Com o fim da ditadura militar em 1985 o Brasil novamente se organiza para repensar uma nova Constituição, essa de acordo com as mudanças necessárias do seu tempo. Promulgada em 1988 ela mantém a obrigatoriedade do voto aos maiores de 18 anos e torna-o facultativo para os menores de 16 anos, aos analfabetos e aos maiores de setenta anos.

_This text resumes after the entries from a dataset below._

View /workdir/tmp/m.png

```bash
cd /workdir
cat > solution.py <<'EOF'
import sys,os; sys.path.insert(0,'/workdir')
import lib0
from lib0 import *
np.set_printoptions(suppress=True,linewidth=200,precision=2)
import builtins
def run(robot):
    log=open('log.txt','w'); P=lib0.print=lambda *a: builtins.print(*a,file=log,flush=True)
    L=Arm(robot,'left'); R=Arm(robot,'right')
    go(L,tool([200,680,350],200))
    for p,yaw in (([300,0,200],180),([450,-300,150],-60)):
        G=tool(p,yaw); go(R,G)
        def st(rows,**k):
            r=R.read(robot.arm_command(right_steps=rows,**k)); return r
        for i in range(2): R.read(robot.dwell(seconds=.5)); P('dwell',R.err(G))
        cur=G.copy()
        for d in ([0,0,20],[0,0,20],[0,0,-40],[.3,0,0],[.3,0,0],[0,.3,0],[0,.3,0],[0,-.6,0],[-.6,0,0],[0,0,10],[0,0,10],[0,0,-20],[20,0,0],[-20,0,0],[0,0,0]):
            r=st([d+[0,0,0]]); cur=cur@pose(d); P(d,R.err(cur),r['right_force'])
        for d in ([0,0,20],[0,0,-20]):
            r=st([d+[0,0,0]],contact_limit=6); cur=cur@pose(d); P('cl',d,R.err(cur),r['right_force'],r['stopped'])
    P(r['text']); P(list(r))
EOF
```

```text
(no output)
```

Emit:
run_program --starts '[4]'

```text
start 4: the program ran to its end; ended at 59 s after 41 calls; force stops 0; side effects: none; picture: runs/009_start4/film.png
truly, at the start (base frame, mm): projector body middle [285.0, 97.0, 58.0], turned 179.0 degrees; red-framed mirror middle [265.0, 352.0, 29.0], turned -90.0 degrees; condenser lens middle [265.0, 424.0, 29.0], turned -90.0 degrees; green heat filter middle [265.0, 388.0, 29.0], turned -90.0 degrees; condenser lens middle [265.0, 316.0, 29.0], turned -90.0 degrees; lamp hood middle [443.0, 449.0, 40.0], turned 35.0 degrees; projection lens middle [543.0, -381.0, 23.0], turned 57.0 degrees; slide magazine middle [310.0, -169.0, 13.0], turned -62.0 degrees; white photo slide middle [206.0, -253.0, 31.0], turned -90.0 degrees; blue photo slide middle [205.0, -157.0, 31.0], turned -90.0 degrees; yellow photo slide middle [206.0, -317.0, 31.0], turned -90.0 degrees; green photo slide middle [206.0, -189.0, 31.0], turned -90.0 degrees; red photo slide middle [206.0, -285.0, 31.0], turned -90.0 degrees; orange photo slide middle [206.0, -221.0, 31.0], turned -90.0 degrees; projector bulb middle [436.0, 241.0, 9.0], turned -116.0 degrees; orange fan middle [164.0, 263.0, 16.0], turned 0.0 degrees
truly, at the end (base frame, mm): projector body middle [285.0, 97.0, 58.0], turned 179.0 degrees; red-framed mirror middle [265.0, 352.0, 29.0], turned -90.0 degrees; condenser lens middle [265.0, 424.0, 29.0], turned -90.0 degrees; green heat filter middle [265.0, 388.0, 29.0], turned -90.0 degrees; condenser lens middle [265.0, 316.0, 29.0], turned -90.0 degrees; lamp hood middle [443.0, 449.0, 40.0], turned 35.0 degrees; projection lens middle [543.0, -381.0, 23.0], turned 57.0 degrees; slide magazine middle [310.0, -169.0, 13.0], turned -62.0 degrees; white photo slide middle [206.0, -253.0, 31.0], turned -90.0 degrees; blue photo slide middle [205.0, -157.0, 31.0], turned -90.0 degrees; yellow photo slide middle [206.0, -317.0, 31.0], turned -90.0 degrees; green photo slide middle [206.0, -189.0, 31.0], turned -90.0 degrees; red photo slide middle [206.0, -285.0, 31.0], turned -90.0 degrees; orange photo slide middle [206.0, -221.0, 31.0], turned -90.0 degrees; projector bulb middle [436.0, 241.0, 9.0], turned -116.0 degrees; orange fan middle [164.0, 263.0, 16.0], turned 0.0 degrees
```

De todas as nossas leis máximas, a atual é a mais liberal de todas e a que mais se aproxima de uma Constituição democrática, pois torna o voto ao alcance de todos, embora haja contestações de alguns que afirmam que os analfabetos ou os menores de 16 anos não tenham as condições necessárias para escolher o seu representante e que voto obrigatório não configure uma democracia.
Com todo esse demorado processo evolutivo que passou a nossa legislação eleitoral, enfim chegamos a um estágio em que podemos exercer nossa cidadania e nossa democracia eleitoral, mas mesmo assim lamenta-se o fato de haver pessoas que deixam essa oportunidade passar votando em branco ou anulando seu voto, ou então vendendo o seu direito de escolher alguém íntegro e digno de representá-lo no poder a troco de uma cerveja, uma ficha de bilhar um saco de cimento ou uma falso aperto de mão e uns tapinhas nas costas.